Still, over time, the urge to work toward a life of writing grew stronger. When a six-month project to deliver a major piece of documentation was rewarded by a team lunch and the subsequent removal of my author's credit from the end result, it dawned on me that no matter what I brought to the table, it would never be enough. When people around me started disappearing on stress leave, I knew I wasn't alone.
Eventually, I found the right role and snagged it. The rest is history. I'm in a role that challenges me and allows me to regularly produce tangible work that directly impacts a wide audience. I feel connected to those whom I serve, and am no longer a mere cog in the middle of a massive corporate bureaucracy that has no idea who ultimately pays its bills.
When I meet former colleagues, they universally tell me how much happier I seem. They say I don't even have to say anything: it's written all over my face.
I wish similar happiness on those who matter to me. I hate thinking of truly great people beaten down by a leadership structure that cares not a whit about their lives. I wish more people had the guts to throw off the shackles and pursue a dream. Life doesn't last forever, after all. What if you get to the end of it and wonder whether you could have spent your days in a better place?
I asked myself that same question time and again leading up to last October. I answered it when I dropped my letter of resignation on my leader's desk. When the HR rep asked me if I'd consider working for the company at some point in future, my response was simple: I'm leaving for a reason. Why would I want to come back and do the same thing? The whole idea in life is to grow, is it not?"
With that, I thanked her for her guidance, and walked out the door. Although I've been back for the occasional visit with former colleagues, it's freeing to know I can never really go home again. Nor would I want to.
3 comments:
I agree, that is a truly inspiring story. In a world where it is often safer and easier to stay on the path we have chosen, it takes courage, passion and belief in yourself to do what you did (and of course talent).
It is so good to hear when someone follows their dreams and succeeds! :)
Thanks for your words of encouragement! You've both motivated me to go write more stuff. Interestingly, getting started wasn't an overly complex process. I submitted different pieces of work over a period of time until they began to be accepted. Persistence is my only secret. That and a relentless belief that other people want to read my work. I never thought I'd become a salesperson, but this is what writers do, apparently.
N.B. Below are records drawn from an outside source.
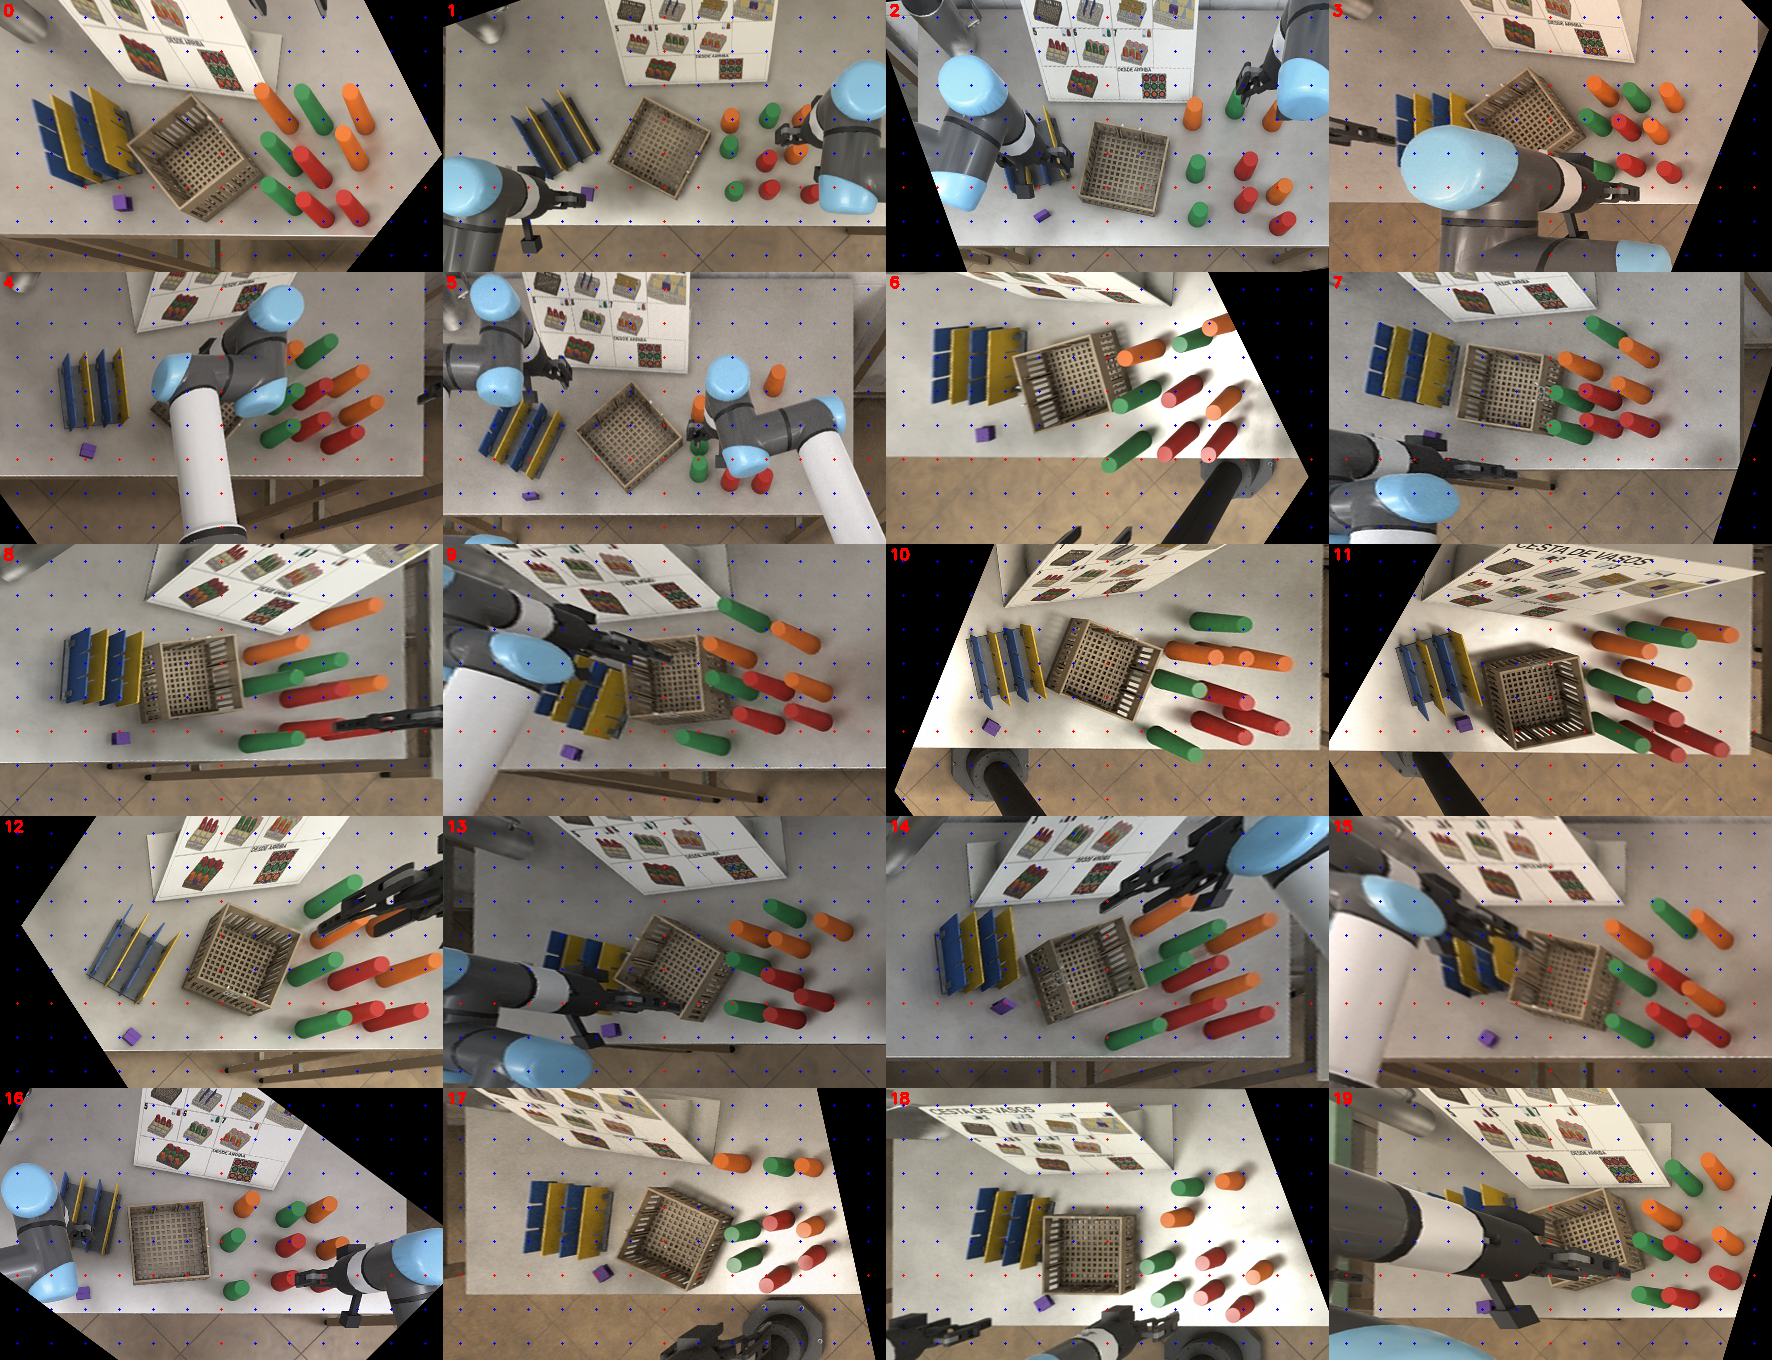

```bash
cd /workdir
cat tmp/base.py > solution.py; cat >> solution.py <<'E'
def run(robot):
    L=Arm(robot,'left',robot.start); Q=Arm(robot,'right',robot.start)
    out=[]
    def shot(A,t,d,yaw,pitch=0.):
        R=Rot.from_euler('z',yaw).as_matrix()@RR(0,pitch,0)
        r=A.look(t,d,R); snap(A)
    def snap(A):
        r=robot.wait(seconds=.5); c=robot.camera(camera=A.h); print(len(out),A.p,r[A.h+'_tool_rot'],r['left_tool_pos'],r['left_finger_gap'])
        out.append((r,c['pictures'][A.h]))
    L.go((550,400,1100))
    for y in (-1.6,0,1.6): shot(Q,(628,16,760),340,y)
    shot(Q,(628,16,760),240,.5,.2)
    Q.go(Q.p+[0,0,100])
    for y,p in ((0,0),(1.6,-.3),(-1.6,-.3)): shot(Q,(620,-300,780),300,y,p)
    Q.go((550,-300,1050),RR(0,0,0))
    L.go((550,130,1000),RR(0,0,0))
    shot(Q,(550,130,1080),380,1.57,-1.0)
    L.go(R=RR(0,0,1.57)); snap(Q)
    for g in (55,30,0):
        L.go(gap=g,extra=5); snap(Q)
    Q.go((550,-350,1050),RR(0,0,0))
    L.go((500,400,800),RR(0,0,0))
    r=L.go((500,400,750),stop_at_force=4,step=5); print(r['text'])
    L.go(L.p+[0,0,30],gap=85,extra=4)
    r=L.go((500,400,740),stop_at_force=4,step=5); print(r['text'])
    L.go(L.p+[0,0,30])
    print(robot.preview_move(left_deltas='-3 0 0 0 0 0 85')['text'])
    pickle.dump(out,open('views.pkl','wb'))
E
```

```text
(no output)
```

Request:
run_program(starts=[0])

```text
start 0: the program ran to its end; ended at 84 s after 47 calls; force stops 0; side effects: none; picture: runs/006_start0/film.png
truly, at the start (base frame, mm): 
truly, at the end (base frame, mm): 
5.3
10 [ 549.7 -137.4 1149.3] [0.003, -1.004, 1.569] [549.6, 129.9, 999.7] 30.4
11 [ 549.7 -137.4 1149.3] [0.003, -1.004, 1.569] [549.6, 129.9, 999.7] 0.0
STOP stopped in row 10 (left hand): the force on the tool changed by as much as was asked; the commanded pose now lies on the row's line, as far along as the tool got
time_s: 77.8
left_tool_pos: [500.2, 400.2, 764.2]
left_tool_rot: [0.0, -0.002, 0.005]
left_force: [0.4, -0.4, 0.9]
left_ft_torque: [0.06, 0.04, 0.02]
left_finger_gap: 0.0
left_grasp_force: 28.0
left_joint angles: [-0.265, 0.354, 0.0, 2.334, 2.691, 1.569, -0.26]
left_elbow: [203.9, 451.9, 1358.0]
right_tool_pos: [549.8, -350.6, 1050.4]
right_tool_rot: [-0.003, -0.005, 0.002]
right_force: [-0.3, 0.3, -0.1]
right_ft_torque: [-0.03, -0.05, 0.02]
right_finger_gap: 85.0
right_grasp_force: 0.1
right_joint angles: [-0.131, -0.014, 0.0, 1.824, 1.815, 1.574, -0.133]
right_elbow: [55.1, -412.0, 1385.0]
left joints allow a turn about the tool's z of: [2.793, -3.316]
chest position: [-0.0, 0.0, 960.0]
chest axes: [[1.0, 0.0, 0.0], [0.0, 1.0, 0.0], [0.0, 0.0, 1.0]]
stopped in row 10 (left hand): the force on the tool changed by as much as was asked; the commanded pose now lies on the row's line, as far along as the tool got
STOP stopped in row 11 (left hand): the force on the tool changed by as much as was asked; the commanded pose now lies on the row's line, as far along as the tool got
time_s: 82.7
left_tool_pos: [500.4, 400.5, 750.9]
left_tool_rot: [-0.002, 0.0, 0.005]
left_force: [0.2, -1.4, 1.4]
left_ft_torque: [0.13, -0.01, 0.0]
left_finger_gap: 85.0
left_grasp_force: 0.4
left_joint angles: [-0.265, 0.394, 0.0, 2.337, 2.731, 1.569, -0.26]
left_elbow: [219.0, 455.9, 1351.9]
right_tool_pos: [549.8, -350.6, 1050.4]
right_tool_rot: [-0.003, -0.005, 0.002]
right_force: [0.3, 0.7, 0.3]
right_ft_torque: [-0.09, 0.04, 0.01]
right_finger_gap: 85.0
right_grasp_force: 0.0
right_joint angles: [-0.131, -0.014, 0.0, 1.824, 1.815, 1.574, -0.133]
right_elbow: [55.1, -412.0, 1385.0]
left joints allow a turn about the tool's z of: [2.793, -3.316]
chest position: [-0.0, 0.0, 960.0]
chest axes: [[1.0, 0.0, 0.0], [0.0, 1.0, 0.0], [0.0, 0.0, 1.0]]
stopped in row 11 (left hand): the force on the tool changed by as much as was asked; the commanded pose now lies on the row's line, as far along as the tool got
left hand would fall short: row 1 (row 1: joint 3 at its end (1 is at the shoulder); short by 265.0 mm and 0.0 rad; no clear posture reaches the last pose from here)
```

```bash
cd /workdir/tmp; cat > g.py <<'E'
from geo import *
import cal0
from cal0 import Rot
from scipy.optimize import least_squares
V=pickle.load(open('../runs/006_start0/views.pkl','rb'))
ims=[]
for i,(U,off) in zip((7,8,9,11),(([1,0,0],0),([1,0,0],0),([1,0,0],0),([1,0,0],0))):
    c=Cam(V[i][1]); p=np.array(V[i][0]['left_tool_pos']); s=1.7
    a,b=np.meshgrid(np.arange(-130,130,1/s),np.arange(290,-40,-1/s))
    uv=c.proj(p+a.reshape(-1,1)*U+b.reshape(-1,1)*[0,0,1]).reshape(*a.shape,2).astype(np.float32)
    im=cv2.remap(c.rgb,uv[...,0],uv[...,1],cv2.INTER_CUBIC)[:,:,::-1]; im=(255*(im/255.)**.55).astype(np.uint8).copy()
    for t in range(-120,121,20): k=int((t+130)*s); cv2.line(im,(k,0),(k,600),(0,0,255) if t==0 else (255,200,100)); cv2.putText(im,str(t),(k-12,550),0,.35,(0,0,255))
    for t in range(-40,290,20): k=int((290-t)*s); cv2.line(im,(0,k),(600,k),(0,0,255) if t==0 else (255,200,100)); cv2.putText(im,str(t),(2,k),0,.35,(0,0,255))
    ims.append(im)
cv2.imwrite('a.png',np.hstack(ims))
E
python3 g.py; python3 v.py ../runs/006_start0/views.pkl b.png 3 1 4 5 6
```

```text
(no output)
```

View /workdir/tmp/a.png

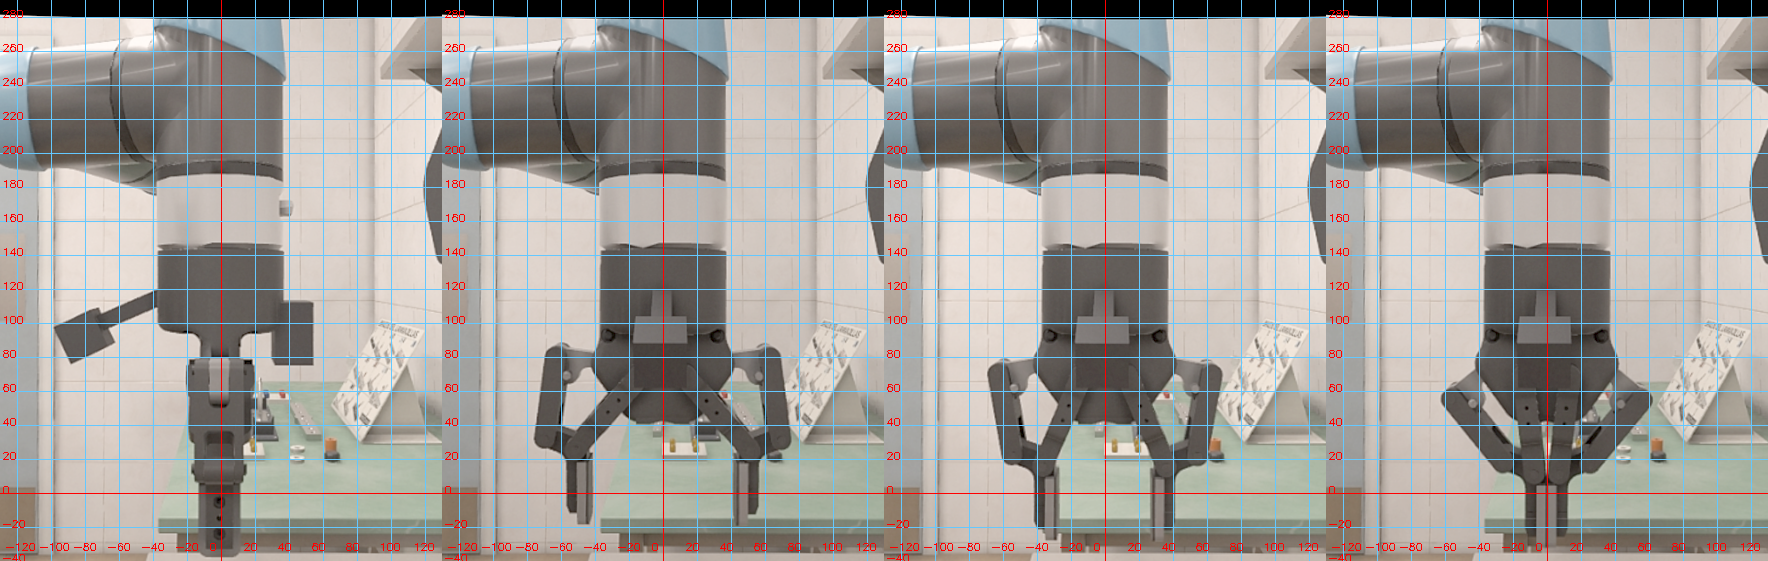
This certainly seems to be the day that you're going to be inundated with my 2 cents.
First of all, there's nothing I enjoy more than reading Carmi's writing, except maybe reading Carmi's writing whilst enjoying a cup of tea. I feel that this is because I am familiar with many of the things that he talks about and that that there's no way in God's Creation that I could say it better myself.
Secondly, your musings on this place are entirely correct. It's like being employed by a giant succubus. As you say, it's not a place that you foster dreams in. As soon as I'm able to, I'm following your lead. There's nothing more despicable than having to answer to and work beside people who say one thing and do another. I say what I mean and I mean what I say. I like that quality in others too. I'd like to work for a place that doesn't keep a big anvil in every leader's office so that they can drop it on you when they feel like they're losing their strangle-hold.